Source: University of Otago
New research by the University of Otago and the Department of Conservation provides evidence that moa may have been indigenous on Rakiura / Stewart Island shortly after human arrival.
The findings published today in the New Zealand Journal of Ecology add to a long-running debate regarding whether moa were indigenous to Rakiura, as few potentially natural moa remains have been found on the island.
The paper, based on research by lead author Dr Alex Verry from the Department of Zoology, outlines the results of a multidisciplinary analysis of a moa skeleton discovered on Rakiura’s West Ruggedy Beach by Department of Conservation Rakiura Ranger Phred Dobbins.
“The excavation revealed a partial skeleton with no cut marks from stone tools, and we also discovered gizzard stones and a dark organic-rich layer of sand beneath the skeleton that was likely stained by the rotting moa and the plant contents of its gizzard,” Dr Verry says.
Dr Nic Rawlence with gizzard stones and the shin bone (partial right tibiotarsus) of a subadult South Island giant moa (Dinornis robustus).
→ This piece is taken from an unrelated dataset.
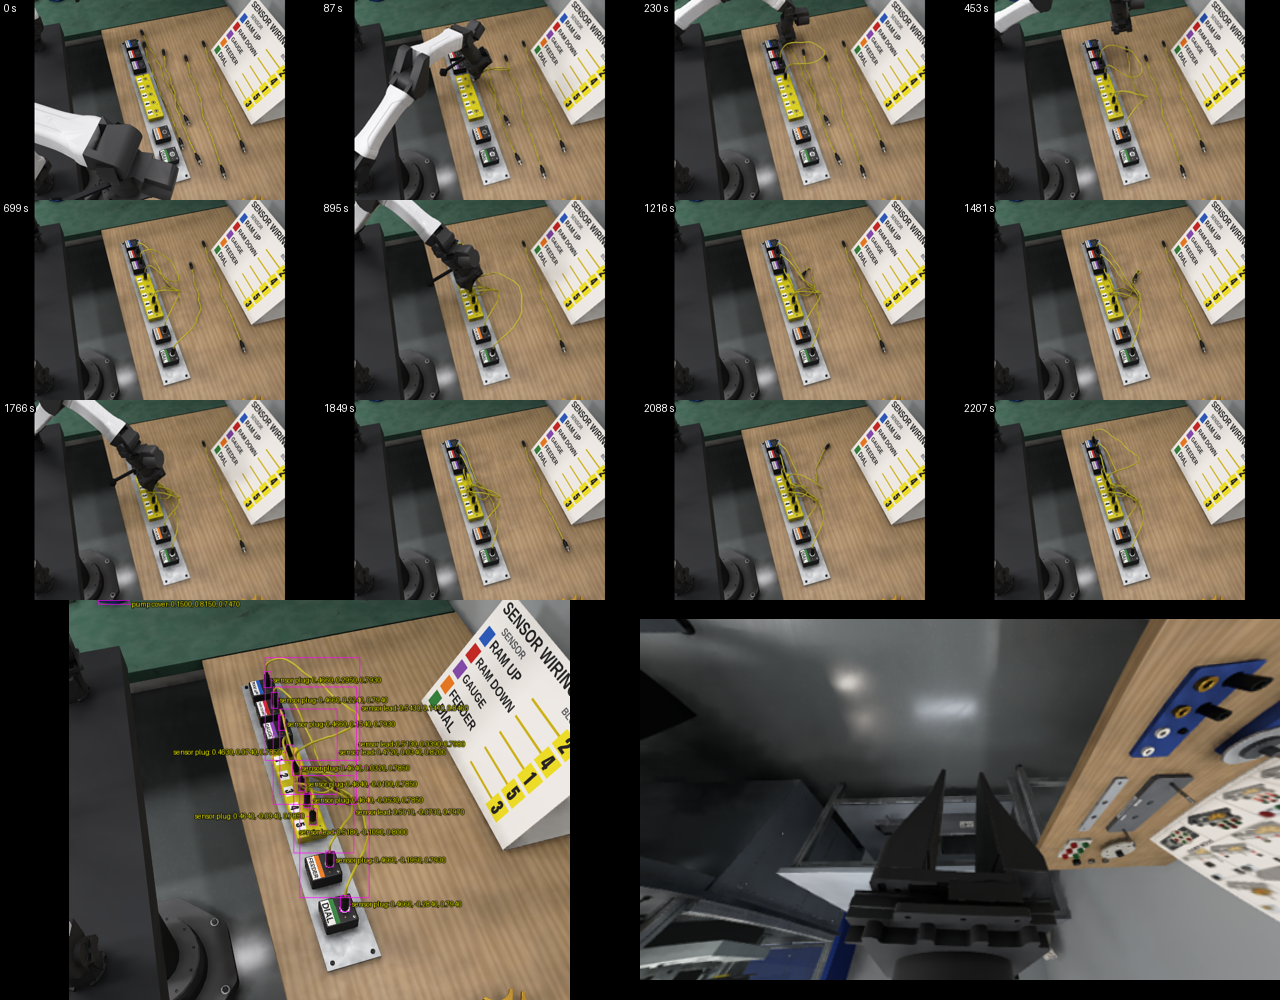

A small portion was used for radiocarbon dating (to determine how old the specimen is) and ancient DNA (to confirm its identification to a moa species).
Co-author Dr Nic Rawlence, Director of the Otago Palaeogenetics Laboratory, explains ancient DNA analysis revealed that the skeleton belonged to a South Island giant moa (Dinornis robustus), while radiocarbon dating showed the moa died around 700 years ago, just after the arrival of Polynesians on the island.
“The findings suggested the South Island giant moa had died near to where it was found and represented a moa that naturally occurred on Rakiura and died a natural death,” Dr Rawlence explains. “We believe it is likely to be of natural origin, despite its post-human date.”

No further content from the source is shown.